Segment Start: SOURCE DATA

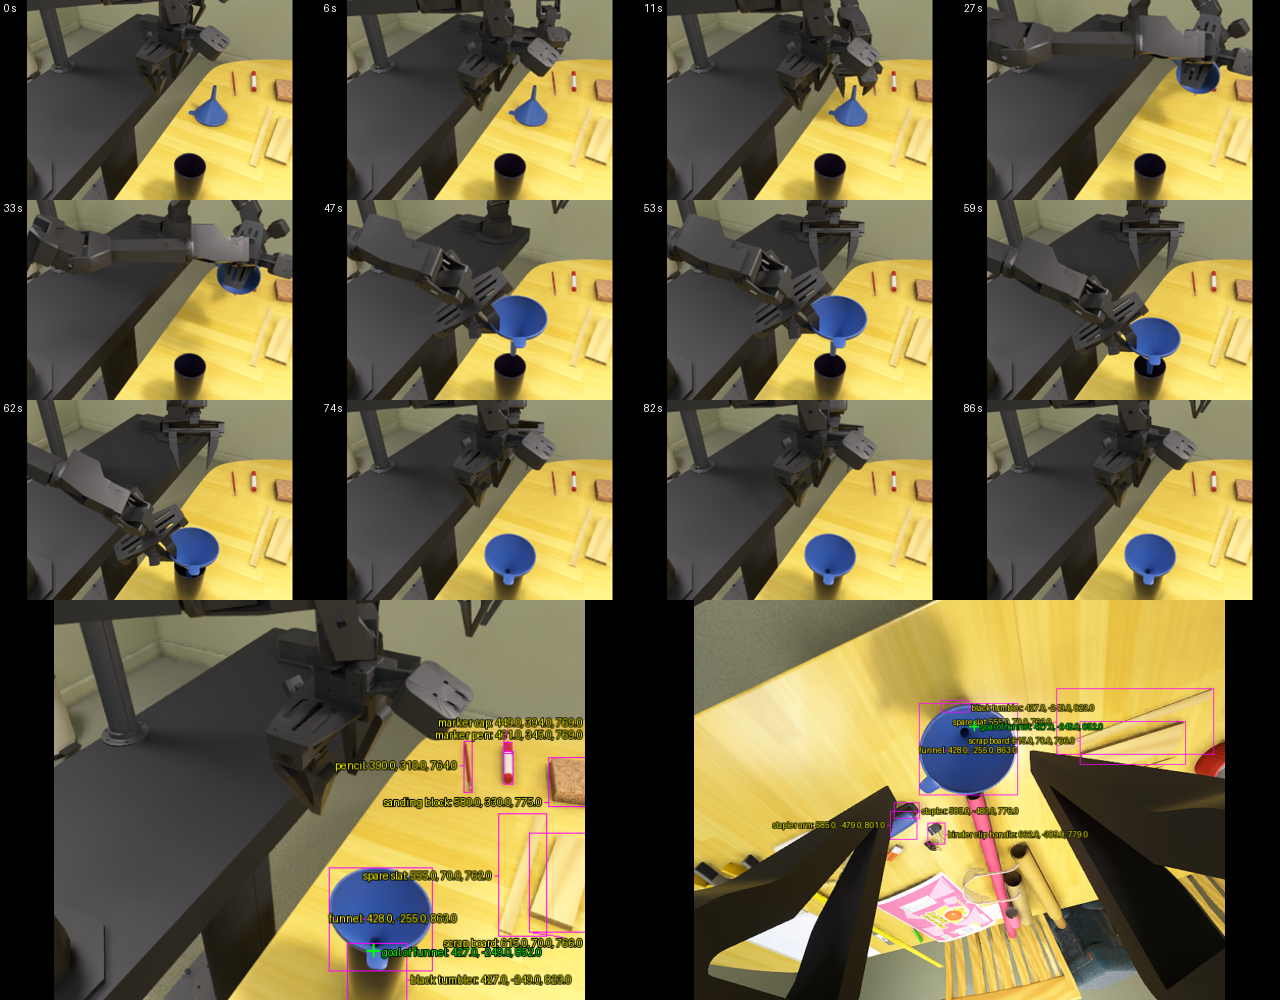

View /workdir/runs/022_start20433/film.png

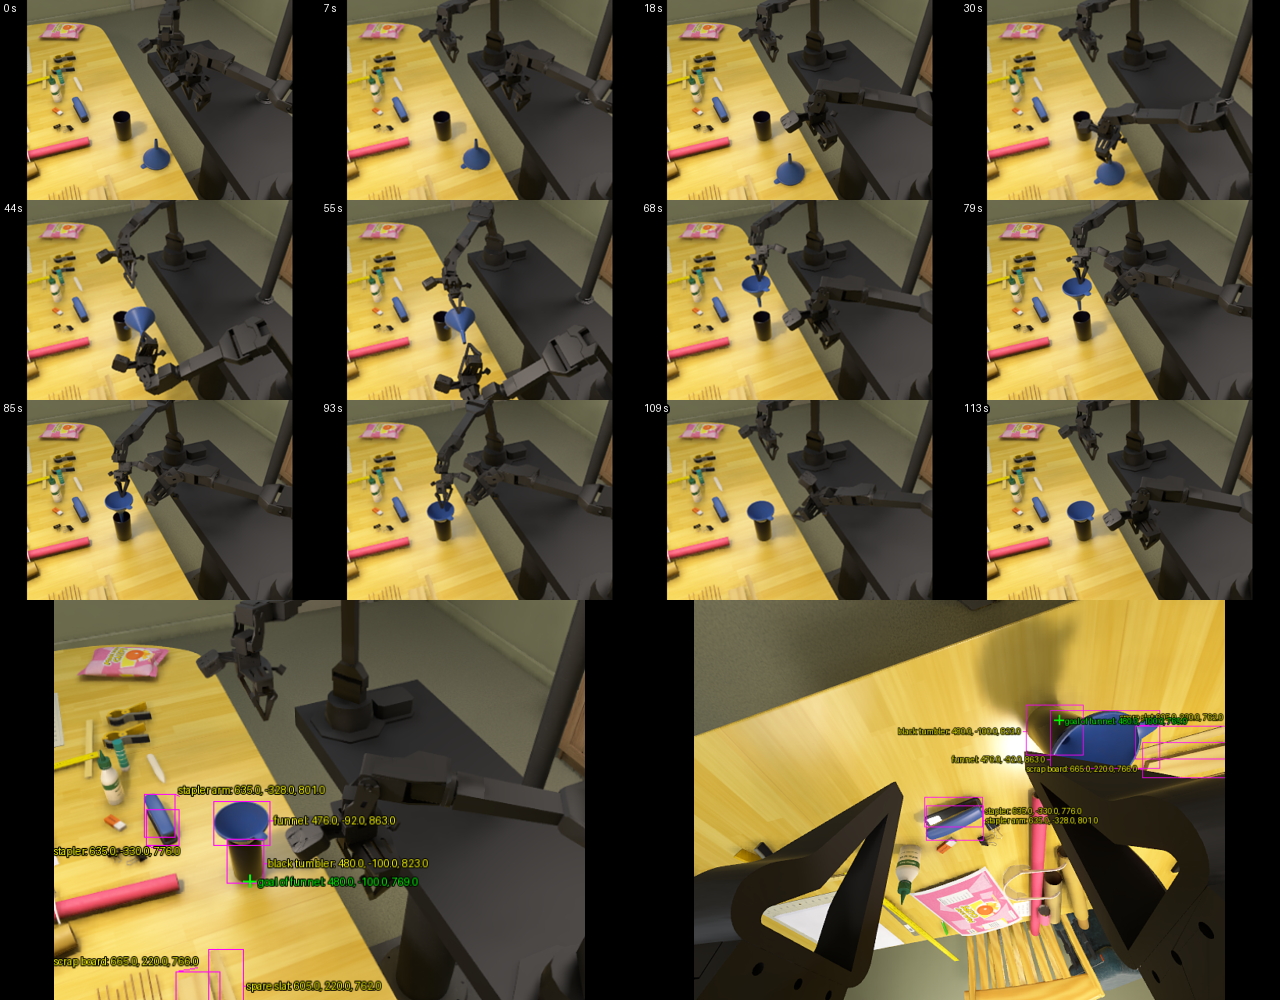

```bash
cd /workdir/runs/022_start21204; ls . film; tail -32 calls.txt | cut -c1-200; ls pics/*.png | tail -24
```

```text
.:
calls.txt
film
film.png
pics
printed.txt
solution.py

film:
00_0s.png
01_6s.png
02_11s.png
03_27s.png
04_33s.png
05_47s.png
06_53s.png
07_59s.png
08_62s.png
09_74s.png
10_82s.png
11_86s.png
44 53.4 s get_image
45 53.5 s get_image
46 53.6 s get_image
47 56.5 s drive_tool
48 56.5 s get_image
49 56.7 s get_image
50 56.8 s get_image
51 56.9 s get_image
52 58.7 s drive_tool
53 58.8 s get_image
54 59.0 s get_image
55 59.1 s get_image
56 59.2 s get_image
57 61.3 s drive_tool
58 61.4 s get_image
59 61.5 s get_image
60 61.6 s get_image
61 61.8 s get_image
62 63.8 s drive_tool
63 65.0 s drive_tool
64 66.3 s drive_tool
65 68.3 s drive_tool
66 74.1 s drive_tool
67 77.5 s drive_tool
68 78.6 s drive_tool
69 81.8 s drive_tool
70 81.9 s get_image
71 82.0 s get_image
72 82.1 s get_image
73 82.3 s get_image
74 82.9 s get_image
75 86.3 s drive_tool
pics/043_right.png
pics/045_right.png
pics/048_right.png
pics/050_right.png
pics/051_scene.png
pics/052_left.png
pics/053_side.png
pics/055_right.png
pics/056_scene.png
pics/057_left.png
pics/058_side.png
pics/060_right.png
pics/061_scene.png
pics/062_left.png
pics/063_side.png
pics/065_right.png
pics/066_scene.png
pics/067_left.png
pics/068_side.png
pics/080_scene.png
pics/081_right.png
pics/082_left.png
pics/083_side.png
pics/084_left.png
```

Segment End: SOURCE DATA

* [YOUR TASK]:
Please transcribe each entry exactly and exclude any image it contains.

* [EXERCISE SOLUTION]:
View /workdir/runs/022_start20433/film.png


```bash
cd /workdir/runs/022_start21204; ls . film; tail -32 calls.txt | cut -c1-200; ls pics/*.png | tail -24
```

```text
.:
calls.txt
film
film.png
pics
printed.txt
solution.py

film:
00_0s.png
01_6s.png
02_11s.png
03_27s.png
04_33s.png
05_47s.png
06_53s.png
07_59s.png
08_62s.png
09_74s.png
10_82s.png
11_86s.png
44 53.4 s get_image
45 53.5 s get_image
46 53.6 s get_image
47 56.5 s drive_tool
48 56.5 s get_image
49 56.7 s get_image
50 56.8 s get_image
51 56.9 s get_image
52 58.7 s drive_tool
53 58.8 s get_image
54 59.0 s get_image
55 59.1 s get_image
56 59.2 s get_image
57 61.3 s drive_tool
58 61.4 s get_image
59 61.5 s get_image
60 61.6 s get_image
61 61.8 s get_image
62 63.8 s drive_tool
63 65.0 s drive_tool
64 66.3 s drive_tool
65 68.3 s drive_tool
66 74.1 s drive_tool
67 77.5 s drive_tool
68 78.6 s drive_tool
69 81.8 s drive_tool
70 81.9 s get_image
71 82.0 s get_image
72 82.1 s get_image
73 82.3 s get_image
74 82.9 s get_image
75 86.3 s drive_tool
pics/043_right.png
pics/045_right.png
pics/048_right.png
pics/050_right.png
pics/051_scene.png
pics/052_left.png
pics/053_side.png
pics/055_right.png
pics/056_scene.png
pics/057_left.png
pics/058_side.png
pics/060_right.png
pics/061_scene.png
pics/062_left.png
pics/063_side.png
pics/065_right.png
pics/066_scene.png
pics/067_left.png
pics/068_side.png
pics/080_scene.png
pics/081_right.png
pics/082_left.png
pics/083_side.png
pics/084_left.png
```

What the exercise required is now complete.